This Is AuburnElectronic Theses and Dissertations

Integrating single-cell multi-omics and experimental therapeutics to identify and validate novel secondary therapies against relapsed/refractory cancers

Date

2023-02-27

Author

Chakravarti, Sayak

Type of Degree

PhD Dissertation

Department

Interdepartmental Pharmacy

Abstract

Drug resistance has remained the Achilles' heel in cancer chemotherapy which serves as the principal limiting factor in achieving favorable treatment outcomes in cancer patients. Drug resistance that exists even before drug exposure (intrinsic resistance) or resistance that develops with the course of treatment (acquired) is responsible for therapy failure and clinical progression (relapse or recurrence) in 90% of the cases. Intra-patient and inter-patient tumoral heterogeneity also play a significant role in therapy resistance and failure as they govern the treatment response. Recent evidence indicates that the underlying sub-cellular molecular characteristics of the tumor govern the heterogeneity in drug response. The treatment-refractory subpopulations of tumor cells or cancer stem-like cells (CSCs) are believed to drive drug resistance and disease relapse in various cancers. Due to their quiescent nature, which allows them to escape conventional therapeutics, standard agents fail to improve long-term clinical outcomes significantly.

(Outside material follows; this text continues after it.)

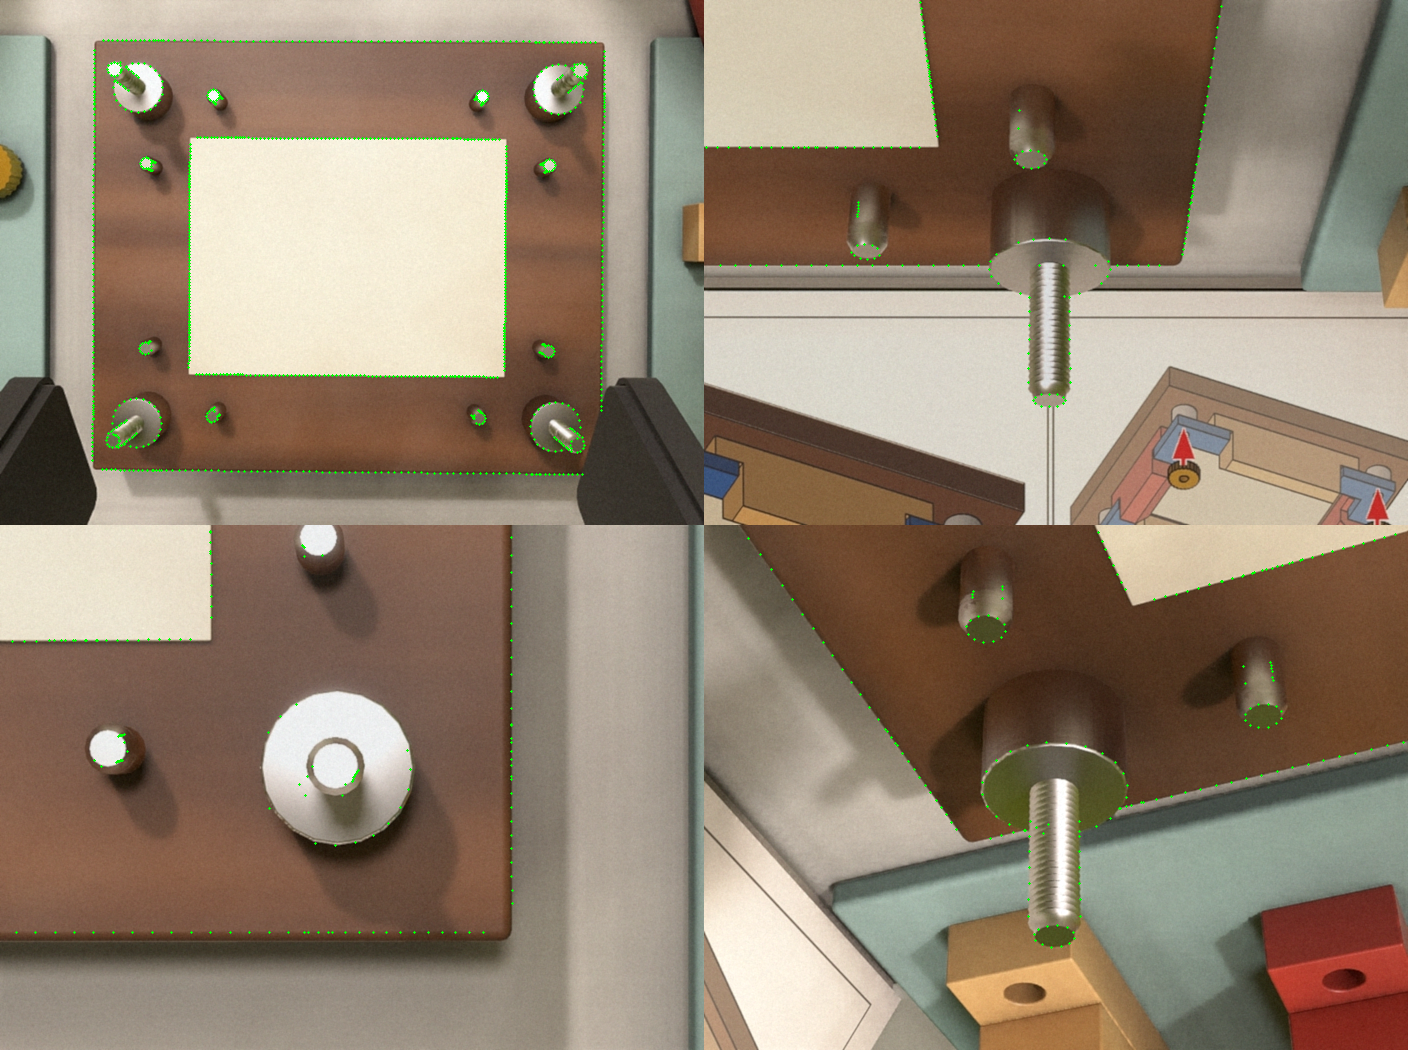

Thus, the development of drug resistance and disease relapse in cancer is primarily attributed to the treatment-refractory subpopulations of tumor cells or cancer stem-like cells (CSCs) with potential self-renewal and differentiation capacities. Moreover, a significant limitation of cancer drug discovery is the low predictive value of the pre-clinical studies as they mostly ignore the cellular heterogeneity and complexity, which resulted in extensive inter-individual variation in response, drug resistance, and dose-limiting toxicities. So, deciphering key features within patients’ underlying tumor heterogeneity and personalized sensitivity to chemotherapy is essential to predict the efficacy of anti-cancer drugs and prevent delays in selecting more effective alternative strategies.